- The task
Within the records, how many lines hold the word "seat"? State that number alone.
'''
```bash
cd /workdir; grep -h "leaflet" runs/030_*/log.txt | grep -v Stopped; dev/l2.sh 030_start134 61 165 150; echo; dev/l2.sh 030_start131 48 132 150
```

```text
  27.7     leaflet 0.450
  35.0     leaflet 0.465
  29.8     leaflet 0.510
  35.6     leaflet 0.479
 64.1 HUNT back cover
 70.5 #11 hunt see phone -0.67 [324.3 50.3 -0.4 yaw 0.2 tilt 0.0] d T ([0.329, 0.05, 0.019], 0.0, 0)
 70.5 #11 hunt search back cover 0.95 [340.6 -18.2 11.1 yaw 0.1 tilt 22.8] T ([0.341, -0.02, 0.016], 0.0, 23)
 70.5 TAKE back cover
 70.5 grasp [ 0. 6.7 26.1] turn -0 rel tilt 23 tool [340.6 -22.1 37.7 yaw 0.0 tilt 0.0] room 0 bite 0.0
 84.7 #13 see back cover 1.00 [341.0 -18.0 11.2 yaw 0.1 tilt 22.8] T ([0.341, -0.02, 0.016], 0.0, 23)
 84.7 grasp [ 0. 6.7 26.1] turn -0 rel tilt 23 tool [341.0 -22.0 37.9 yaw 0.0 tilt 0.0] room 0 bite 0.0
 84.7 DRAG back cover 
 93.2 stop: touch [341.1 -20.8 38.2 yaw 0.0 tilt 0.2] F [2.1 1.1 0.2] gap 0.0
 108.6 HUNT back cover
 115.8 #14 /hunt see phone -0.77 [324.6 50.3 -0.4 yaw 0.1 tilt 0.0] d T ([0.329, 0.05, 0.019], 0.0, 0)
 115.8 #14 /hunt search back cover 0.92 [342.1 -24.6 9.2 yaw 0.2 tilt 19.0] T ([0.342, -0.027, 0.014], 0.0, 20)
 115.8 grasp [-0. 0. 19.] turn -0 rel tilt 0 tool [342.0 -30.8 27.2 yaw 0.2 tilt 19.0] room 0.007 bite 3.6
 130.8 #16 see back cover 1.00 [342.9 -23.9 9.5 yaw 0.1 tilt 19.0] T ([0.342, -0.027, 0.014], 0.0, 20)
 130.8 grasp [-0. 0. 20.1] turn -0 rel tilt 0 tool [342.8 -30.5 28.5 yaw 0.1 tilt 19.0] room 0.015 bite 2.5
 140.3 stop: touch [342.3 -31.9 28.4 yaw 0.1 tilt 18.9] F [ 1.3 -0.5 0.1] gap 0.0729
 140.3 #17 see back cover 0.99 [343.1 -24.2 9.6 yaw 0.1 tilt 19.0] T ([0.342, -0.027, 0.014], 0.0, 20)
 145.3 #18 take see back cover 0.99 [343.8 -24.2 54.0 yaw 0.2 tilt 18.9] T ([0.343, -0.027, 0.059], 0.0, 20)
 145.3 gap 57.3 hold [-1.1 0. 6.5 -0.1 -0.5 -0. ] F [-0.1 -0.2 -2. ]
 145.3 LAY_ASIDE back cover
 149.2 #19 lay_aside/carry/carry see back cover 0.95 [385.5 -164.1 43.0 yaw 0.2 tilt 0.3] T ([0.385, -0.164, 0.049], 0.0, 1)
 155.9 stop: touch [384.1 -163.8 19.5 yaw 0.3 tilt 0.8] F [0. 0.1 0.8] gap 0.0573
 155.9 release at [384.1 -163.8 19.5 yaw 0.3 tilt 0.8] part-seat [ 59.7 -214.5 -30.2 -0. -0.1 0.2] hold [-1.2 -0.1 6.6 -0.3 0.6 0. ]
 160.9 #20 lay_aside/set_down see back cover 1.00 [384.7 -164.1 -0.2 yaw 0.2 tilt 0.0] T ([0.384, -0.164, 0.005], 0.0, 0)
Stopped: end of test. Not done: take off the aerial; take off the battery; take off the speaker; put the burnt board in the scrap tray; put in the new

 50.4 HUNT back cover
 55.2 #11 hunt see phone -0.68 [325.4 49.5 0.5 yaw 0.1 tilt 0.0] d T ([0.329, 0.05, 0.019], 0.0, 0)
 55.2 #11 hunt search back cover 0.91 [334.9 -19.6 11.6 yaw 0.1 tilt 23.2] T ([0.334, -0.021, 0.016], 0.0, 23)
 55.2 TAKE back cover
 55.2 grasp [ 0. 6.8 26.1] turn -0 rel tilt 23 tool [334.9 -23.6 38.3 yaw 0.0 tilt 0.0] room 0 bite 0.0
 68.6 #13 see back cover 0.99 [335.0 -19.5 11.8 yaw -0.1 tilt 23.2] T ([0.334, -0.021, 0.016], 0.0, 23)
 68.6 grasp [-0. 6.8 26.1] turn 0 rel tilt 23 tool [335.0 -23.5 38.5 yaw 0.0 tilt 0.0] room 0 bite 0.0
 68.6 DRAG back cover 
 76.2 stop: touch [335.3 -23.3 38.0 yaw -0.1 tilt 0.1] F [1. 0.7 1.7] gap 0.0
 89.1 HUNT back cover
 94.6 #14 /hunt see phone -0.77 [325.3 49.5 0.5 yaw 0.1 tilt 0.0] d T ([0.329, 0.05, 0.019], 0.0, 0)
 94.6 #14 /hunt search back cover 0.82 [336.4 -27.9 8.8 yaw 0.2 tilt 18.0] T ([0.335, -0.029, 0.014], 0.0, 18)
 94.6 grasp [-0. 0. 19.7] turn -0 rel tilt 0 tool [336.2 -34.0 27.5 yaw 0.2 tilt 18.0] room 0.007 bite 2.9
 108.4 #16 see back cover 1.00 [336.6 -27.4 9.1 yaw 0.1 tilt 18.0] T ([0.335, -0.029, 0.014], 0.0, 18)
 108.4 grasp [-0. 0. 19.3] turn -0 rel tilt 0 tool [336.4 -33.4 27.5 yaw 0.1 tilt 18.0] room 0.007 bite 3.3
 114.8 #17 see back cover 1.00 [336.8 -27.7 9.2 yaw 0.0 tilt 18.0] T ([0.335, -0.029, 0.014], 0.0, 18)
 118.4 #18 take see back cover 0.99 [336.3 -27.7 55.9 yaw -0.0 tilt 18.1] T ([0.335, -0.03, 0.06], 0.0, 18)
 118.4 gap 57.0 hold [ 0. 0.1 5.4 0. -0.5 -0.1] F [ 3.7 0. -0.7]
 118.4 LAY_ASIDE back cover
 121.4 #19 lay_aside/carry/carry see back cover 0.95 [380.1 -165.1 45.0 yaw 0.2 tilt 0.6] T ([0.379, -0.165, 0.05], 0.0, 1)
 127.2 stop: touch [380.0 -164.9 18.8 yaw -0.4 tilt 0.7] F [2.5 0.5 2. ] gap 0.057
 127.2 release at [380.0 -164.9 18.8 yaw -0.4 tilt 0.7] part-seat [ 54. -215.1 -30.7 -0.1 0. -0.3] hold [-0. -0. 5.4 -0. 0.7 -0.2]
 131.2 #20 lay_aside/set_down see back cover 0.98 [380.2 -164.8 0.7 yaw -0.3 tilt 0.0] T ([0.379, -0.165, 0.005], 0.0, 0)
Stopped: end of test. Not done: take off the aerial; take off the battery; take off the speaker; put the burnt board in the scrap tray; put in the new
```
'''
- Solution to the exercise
2